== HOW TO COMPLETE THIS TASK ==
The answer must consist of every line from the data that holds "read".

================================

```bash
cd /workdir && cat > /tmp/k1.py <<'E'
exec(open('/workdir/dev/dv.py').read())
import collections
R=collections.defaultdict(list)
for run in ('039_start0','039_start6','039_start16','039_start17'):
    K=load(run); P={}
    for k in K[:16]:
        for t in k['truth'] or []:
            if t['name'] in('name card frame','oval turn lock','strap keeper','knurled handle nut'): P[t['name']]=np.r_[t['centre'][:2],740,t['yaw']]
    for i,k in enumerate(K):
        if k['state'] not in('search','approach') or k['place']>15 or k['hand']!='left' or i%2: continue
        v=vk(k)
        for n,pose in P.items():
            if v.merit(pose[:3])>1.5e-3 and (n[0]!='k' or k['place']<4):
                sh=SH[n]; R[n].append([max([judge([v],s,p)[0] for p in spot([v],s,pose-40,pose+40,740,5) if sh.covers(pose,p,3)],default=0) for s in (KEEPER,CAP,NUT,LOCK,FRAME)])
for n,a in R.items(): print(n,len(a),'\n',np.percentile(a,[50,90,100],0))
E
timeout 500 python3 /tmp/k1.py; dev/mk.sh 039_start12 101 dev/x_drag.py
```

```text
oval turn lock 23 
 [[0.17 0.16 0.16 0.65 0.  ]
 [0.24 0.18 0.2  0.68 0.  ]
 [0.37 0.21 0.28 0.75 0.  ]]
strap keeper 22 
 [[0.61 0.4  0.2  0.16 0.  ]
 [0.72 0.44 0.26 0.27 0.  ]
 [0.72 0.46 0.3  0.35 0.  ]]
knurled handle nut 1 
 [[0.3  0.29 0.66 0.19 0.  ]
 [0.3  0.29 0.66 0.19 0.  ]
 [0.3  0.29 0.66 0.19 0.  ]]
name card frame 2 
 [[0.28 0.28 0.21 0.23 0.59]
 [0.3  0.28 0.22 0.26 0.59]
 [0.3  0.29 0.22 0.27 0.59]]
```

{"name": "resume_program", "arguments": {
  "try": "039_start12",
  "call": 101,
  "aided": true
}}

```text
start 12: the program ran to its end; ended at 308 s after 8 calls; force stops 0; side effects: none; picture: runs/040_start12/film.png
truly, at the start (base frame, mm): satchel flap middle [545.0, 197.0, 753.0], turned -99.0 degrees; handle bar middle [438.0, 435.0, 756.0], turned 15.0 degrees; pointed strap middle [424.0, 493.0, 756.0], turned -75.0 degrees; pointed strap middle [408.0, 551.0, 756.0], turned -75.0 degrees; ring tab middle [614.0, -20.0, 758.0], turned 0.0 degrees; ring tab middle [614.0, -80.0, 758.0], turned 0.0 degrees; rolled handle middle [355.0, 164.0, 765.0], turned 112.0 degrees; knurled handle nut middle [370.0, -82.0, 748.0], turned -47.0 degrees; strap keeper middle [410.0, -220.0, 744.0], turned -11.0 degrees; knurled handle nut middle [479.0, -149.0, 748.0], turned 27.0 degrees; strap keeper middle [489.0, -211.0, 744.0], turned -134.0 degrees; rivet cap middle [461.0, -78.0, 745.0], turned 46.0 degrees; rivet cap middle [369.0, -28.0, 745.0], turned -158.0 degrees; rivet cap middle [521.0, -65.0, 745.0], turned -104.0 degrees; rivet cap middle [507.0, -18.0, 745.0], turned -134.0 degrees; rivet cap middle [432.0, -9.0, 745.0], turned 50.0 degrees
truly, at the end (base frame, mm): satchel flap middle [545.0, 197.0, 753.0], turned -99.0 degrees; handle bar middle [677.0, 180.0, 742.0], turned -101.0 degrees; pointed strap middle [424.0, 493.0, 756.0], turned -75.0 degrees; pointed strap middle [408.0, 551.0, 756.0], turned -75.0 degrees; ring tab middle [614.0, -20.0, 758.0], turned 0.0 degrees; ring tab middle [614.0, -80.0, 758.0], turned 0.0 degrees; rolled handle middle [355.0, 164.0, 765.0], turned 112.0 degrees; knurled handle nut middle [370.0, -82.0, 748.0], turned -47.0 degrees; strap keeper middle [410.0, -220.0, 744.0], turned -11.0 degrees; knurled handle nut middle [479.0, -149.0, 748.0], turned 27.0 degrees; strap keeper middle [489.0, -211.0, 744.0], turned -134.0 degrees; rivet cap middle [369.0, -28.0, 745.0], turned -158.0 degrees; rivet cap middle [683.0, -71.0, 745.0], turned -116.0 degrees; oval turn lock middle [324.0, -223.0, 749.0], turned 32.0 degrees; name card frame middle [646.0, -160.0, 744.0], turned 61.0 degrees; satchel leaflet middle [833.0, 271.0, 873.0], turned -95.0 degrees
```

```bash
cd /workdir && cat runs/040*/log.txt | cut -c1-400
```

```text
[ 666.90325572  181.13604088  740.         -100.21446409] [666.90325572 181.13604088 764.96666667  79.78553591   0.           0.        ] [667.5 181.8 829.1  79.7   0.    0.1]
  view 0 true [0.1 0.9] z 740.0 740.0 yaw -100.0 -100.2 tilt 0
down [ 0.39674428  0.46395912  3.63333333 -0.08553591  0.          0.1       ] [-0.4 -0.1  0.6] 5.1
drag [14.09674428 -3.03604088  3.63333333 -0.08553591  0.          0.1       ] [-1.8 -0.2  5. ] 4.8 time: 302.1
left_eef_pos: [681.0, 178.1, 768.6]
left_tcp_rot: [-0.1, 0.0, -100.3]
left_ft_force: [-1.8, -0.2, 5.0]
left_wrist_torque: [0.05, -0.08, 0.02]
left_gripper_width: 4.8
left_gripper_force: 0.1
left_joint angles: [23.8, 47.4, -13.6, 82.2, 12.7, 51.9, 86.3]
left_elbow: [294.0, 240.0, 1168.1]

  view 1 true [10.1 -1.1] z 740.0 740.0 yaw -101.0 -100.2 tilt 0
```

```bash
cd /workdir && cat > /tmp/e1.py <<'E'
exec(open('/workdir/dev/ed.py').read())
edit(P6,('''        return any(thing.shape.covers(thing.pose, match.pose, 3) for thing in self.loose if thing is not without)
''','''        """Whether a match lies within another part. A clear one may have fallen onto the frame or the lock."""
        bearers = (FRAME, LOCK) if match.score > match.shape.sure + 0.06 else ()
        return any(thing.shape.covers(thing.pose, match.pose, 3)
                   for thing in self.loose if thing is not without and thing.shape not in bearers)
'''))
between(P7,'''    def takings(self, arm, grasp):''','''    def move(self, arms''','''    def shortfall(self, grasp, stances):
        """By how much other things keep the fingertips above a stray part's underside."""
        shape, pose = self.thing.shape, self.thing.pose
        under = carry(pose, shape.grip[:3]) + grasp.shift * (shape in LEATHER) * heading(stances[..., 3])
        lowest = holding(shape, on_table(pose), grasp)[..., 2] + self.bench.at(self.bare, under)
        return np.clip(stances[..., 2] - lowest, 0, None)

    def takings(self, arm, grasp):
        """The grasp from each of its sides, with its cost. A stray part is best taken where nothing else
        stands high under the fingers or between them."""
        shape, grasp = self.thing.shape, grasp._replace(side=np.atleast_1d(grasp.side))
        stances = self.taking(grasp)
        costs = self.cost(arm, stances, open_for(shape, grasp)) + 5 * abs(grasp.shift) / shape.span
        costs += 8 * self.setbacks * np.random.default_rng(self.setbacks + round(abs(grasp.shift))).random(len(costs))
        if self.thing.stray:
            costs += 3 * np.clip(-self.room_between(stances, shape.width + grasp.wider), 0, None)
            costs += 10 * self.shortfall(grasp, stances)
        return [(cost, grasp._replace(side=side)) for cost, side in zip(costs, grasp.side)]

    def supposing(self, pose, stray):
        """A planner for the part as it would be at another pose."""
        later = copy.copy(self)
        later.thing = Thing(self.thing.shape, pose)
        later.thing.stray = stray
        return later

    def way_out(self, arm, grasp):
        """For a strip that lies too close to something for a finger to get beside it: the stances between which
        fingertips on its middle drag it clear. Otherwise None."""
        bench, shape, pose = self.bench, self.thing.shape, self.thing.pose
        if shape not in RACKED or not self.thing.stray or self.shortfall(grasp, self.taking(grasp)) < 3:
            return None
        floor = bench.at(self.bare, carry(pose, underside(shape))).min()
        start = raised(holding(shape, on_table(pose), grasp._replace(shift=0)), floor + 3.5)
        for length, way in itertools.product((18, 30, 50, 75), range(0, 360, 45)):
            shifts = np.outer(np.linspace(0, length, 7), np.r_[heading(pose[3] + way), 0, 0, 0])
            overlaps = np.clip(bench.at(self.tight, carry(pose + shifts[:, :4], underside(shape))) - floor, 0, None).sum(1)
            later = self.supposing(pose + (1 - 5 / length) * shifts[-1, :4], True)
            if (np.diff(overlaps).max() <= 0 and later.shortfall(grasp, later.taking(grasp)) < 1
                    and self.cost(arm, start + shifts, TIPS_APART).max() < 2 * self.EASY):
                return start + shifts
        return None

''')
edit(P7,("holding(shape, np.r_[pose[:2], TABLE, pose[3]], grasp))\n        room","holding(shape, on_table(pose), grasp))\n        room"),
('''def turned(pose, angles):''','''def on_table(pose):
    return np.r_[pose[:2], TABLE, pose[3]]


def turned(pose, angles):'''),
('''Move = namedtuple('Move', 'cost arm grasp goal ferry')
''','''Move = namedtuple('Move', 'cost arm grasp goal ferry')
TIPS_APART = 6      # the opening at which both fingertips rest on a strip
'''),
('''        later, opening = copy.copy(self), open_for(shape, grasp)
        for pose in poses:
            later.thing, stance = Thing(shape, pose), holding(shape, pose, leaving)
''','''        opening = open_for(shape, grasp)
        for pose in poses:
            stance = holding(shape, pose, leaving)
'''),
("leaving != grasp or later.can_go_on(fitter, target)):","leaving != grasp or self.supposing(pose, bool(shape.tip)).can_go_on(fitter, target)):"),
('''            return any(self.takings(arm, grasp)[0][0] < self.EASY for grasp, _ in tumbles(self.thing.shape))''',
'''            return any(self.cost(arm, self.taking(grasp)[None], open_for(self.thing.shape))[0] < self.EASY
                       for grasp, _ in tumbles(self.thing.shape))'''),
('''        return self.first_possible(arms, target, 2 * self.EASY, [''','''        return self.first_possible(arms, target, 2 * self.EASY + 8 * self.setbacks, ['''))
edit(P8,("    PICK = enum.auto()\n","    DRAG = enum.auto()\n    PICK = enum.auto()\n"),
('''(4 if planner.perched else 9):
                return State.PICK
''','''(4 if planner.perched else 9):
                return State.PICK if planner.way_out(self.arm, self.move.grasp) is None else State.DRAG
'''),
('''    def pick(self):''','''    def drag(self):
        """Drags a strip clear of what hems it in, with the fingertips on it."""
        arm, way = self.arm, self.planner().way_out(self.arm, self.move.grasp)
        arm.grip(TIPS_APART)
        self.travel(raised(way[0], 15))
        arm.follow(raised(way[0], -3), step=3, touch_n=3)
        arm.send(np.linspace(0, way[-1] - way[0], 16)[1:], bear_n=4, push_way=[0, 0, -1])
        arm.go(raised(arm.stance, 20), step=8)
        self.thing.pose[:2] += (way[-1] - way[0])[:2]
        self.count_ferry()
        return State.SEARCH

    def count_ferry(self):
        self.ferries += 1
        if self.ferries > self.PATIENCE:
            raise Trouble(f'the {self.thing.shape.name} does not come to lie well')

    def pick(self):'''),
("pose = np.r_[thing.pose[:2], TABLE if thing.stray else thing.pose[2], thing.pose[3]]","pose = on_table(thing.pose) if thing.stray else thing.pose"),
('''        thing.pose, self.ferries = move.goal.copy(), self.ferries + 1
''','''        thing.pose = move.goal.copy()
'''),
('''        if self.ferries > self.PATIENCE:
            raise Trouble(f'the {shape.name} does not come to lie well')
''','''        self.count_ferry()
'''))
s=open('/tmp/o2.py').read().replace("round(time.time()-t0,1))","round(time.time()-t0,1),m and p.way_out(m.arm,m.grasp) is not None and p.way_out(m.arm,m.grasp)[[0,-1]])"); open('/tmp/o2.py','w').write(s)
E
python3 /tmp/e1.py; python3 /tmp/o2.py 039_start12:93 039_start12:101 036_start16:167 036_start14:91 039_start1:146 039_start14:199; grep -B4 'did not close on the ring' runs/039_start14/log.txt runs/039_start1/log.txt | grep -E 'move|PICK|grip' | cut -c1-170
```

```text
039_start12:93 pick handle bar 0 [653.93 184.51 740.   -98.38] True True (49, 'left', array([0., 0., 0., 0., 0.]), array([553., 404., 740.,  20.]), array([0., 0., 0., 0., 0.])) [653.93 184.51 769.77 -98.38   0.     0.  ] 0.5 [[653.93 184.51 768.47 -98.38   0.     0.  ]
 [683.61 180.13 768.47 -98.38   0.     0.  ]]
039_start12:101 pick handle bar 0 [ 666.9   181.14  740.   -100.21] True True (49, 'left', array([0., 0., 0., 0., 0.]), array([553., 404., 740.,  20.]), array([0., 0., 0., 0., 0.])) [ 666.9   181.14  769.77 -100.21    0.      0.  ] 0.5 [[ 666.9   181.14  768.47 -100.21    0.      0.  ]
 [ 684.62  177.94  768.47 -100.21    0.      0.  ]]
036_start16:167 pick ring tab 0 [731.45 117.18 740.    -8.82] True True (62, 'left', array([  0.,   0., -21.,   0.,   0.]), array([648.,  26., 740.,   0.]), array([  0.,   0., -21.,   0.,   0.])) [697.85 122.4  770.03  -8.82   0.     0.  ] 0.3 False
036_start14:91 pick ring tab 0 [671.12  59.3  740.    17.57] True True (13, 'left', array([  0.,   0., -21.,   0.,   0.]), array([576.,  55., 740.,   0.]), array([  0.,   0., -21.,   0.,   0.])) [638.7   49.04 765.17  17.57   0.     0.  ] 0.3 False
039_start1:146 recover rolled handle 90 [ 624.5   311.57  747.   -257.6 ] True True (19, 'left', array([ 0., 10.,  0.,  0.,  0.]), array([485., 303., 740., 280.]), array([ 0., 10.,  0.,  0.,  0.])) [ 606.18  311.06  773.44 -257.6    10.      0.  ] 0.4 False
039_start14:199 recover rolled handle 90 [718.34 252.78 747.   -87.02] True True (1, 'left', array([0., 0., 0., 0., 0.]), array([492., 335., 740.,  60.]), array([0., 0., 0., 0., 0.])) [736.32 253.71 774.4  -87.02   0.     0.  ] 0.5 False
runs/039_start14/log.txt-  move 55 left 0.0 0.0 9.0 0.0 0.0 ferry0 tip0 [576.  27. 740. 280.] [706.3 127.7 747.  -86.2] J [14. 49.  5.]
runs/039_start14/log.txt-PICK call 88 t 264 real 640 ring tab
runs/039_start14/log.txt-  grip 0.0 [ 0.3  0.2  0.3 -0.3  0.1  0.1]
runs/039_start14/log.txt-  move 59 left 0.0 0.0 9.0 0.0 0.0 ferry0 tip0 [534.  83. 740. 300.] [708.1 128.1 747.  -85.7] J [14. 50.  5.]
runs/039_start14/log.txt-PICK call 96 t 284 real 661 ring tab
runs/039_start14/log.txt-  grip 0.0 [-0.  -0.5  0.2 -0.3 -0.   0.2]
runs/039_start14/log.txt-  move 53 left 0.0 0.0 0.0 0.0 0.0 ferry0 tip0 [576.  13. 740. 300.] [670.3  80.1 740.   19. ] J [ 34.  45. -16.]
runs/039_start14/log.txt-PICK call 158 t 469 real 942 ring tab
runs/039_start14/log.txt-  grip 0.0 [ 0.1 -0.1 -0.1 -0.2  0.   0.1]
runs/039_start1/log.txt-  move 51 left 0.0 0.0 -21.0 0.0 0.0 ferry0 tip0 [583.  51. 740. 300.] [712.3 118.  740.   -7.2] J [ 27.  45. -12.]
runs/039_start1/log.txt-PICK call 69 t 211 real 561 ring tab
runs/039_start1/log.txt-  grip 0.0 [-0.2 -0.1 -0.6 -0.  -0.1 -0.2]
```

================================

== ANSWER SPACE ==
exec(open('/workdir/dev/dv.py').read())
exec(open('/workdir/dev/ed.py').read())
s=open('/tmp/o2.py').read().replace("round(time.time()-t0,1))","round(time.time()-t0,1),m and p.way_out(m.arm,m.grasp) is not None and p.way_out(m.arm,m.grasp)[[0,-1]])"); open('/tmp/o2.py','w').write(s)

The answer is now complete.